The index currently has 250 stocks, Gor says, and after applying its principles, companies from the following sectors were excluded and found to be against the principles of Hinduism and Buddhism: aerospace and defence, brewers, casinos and gaming, pharmaceuticals, tobacco, alcohol, adult entertainment, animal testing and genetic modification of agricultural products.
Dharma Investments did disclose two guiding principles—ahimsa and lok-samgraha—on the basis of which stocks such as Larsen and Toubro Ltd (L&T), Infosys Technologies Ltd, Bharti Airtel Ltd, ICICI Bank Ltd, Housing and Development Finance Corp. Ltd were selected.
But even in this short list, there is uncertainty. Since non-violence is a guiding principle, some observers were not clear how L&T, with its growing defence equipment manufacturing business, cleared the muster. Or how ICICI Bank, known for an aggressive loan repayment strategy, was allowed entry.
Responding to a question about L&T, Gor says, “The company is a construction and engineering company, so it was not restricted under the sector screens. However, the company does have ties to nuclear power and defence, but it is a question of the materiality of involvement.”

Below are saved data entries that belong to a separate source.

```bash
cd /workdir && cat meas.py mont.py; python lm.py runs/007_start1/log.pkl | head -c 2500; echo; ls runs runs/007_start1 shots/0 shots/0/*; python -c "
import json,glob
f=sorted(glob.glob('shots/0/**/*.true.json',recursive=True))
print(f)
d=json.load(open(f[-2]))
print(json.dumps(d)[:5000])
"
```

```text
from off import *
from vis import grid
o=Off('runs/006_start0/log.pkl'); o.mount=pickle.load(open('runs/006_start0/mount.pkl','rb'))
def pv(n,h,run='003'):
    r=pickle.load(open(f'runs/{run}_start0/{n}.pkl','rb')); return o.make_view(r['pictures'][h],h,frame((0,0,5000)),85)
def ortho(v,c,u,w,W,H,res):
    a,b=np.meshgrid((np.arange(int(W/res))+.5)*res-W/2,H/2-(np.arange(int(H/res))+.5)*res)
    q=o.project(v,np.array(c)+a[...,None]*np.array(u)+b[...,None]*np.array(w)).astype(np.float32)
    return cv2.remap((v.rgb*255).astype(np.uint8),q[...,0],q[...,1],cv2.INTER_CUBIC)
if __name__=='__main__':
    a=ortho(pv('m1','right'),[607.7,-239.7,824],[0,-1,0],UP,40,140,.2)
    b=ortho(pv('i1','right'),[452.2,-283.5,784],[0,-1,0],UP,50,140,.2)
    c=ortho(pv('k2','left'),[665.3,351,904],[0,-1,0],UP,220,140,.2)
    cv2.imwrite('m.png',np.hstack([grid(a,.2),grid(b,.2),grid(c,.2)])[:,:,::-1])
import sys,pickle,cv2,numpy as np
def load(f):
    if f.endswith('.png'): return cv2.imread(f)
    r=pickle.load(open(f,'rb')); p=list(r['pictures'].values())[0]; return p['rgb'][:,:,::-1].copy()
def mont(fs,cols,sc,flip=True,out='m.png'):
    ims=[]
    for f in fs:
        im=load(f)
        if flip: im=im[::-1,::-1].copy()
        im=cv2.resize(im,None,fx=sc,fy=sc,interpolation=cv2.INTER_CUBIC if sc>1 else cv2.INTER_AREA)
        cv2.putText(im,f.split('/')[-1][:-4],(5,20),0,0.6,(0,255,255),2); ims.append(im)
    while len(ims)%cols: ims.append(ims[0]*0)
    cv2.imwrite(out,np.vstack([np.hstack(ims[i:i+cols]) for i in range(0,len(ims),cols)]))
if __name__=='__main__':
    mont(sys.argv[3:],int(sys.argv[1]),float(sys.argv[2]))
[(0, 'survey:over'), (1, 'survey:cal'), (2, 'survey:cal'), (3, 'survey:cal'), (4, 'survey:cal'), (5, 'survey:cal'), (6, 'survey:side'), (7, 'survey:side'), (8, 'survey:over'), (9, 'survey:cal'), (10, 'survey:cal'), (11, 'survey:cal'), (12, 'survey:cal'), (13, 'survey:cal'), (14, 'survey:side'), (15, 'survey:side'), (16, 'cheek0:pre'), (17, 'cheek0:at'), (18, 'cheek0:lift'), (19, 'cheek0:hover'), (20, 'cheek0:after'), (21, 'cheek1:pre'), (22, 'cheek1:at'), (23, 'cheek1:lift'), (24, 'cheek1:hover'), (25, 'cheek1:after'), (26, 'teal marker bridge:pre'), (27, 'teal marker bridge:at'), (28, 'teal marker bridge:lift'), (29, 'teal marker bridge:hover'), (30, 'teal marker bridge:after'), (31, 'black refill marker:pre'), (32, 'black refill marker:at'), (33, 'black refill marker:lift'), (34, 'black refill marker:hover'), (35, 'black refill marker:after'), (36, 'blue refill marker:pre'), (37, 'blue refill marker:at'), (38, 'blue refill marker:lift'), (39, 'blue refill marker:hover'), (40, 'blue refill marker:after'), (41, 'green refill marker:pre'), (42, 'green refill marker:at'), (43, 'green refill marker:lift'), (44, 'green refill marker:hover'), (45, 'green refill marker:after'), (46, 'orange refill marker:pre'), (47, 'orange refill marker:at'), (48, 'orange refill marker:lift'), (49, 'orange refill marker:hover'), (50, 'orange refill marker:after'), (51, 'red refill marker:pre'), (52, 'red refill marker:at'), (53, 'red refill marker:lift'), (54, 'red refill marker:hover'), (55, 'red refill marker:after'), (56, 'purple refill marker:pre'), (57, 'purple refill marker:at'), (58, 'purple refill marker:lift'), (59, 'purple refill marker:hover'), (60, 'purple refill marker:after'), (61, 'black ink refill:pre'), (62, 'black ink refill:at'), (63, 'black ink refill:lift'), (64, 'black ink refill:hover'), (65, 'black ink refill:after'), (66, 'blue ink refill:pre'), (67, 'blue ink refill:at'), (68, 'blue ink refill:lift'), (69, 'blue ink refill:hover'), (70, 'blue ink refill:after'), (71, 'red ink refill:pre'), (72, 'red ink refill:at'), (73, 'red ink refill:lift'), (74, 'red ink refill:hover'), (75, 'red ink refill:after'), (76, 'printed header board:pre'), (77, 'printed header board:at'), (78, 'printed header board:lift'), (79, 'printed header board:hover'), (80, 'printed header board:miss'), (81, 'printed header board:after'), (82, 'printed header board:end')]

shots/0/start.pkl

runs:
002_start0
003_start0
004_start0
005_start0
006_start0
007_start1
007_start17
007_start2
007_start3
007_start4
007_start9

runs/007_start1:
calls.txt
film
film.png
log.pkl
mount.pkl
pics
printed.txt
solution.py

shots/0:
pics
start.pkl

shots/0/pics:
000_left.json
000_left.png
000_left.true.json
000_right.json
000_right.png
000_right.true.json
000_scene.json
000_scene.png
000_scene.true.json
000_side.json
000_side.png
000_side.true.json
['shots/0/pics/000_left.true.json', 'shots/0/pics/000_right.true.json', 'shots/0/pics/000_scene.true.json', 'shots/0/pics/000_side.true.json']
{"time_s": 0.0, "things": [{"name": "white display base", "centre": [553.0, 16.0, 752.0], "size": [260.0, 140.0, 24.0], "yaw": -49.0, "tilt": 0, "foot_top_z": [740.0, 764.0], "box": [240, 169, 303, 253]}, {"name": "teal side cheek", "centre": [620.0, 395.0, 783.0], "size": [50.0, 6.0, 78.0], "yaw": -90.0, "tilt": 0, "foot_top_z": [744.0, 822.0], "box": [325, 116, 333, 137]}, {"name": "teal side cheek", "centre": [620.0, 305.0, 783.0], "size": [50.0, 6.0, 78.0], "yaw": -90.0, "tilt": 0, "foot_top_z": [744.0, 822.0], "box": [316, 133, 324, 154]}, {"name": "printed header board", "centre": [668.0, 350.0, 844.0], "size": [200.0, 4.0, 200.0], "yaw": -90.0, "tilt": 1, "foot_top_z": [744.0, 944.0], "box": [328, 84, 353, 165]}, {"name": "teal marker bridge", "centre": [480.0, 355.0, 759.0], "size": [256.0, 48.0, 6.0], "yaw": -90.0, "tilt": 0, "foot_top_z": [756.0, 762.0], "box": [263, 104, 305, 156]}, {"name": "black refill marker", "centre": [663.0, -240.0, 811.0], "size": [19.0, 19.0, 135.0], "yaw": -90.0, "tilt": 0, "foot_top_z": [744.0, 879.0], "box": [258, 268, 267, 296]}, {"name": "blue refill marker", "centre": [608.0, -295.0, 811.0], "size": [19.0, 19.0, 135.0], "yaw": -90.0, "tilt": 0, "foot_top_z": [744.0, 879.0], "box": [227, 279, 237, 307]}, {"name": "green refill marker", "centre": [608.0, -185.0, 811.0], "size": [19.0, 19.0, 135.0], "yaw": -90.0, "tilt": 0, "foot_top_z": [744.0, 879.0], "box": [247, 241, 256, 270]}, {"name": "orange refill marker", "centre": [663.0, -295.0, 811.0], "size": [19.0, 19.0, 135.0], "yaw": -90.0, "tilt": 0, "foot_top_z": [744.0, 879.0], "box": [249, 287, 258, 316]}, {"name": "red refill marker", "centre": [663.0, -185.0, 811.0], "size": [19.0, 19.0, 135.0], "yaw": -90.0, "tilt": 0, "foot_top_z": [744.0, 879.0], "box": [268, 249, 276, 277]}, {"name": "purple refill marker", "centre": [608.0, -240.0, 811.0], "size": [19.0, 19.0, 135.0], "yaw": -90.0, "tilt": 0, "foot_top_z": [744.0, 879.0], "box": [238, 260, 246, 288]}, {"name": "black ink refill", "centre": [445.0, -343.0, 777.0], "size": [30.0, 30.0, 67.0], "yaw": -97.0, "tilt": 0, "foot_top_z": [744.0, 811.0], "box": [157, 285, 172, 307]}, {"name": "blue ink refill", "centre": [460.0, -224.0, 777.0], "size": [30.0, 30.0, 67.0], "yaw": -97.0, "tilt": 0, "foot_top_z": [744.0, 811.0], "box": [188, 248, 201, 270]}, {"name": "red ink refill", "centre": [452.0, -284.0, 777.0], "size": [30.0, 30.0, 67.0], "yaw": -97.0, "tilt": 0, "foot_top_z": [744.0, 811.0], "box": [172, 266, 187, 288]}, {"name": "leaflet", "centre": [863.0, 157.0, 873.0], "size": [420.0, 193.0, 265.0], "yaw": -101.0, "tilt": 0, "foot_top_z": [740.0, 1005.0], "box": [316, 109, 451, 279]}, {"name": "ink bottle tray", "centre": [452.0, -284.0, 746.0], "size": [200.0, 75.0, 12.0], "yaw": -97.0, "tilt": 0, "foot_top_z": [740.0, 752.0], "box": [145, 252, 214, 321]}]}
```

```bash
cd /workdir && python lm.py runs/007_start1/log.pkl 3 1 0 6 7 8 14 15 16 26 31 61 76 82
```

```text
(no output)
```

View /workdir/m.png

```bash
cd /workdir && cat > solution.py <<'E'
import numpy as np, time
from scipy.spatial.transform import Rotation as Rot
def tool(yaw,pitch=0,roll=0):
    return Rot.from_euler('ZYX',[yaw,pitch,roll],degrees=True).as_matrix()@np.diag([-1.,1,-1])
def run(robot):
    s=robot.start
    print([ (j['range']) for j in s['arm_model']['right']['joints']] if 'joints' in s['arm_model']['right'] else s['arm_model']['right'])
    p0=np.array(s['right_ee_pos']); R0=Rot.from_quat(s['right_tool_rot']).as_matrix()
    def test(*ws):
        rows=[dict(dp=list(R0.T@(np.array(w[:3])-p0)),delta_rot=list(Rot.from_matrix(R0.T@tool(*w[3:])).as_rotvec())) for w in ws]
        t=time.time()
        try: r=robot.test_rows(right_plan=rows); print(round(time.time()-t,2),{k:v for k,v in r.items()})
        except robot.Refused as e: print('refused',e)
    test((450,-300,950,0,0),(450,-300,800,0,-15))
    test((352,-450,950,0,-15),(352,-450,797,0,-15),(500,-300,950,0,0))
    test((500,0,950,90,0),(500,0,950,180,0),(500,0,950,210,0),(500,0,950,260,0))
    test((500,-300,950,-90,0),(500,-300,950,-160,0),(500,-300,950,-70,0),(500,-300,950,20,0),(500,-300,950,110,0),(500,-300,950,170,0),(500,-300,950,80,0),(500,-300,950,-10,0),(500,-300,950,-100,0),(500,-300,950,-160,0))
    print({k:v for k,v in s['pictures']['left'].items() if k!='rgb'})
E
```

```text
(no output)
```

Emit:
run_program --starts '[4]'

He says L&T’s inclusion had been flagged though, and the index had initiated research into the allegations. Its findings, he says, “will be included in the reputation risk report”.
Another issue is how this index will actually work. Right now, Dow Jones plans to sell licences for the index to mutual funds and asset management companies (AMCs)—without revealing the principles it is based on—to create individual packages for end users such as religious institutions, trusts and individuals.
However, AMCs don’t seem to be in a hurry to launch such products. A handful of large AMCs contacted declined to be named, but overwhelmingly said they were not aware about the launch of the index and were not clear on how they will create packages.
And they said the Dharma Index is not the first attempt for ethical investing targeting Hindus and Buddhists.
In 2001, JM Financial Mutual Fund proposed an ethical fund that planned to invest on principles of ahimsa and avoid companies in liquor, hospitality, pesticides or meat processing. However, it never got off the drawing board as it was difficult to draw clear lines between which companies really met the principles.
Still, religious leaders say this kind of an index is better than no index at all. Sri Sri Ravi Shankar, founder of the Art of Living Foundation, is a part of Dow Jones’ religious council— among other Hindu and Buddhist leaders such as Srimat Vanamamalai Ramanuja Jeeyar Swami, the Pramukh Swami Maharaj, Venerable Sangharaja, the Patriarch of Cambodian Buddhism and Chisho Mamoru Namai, director of the Institute of Esoteric Buddhist Culture.
Shankar calls the index “long awaited, because an ethical gauging is essential”. The Art of Living Foundation, which runs chapters in more than 140 countries, prescribes that religious investments are like ethical investments, environment-friendly, free from child labour and exploitation, not harmful to health, and ensuring sustainable growth.
Shah says the index could open a world of opportunity for others who did not understand the stock markets.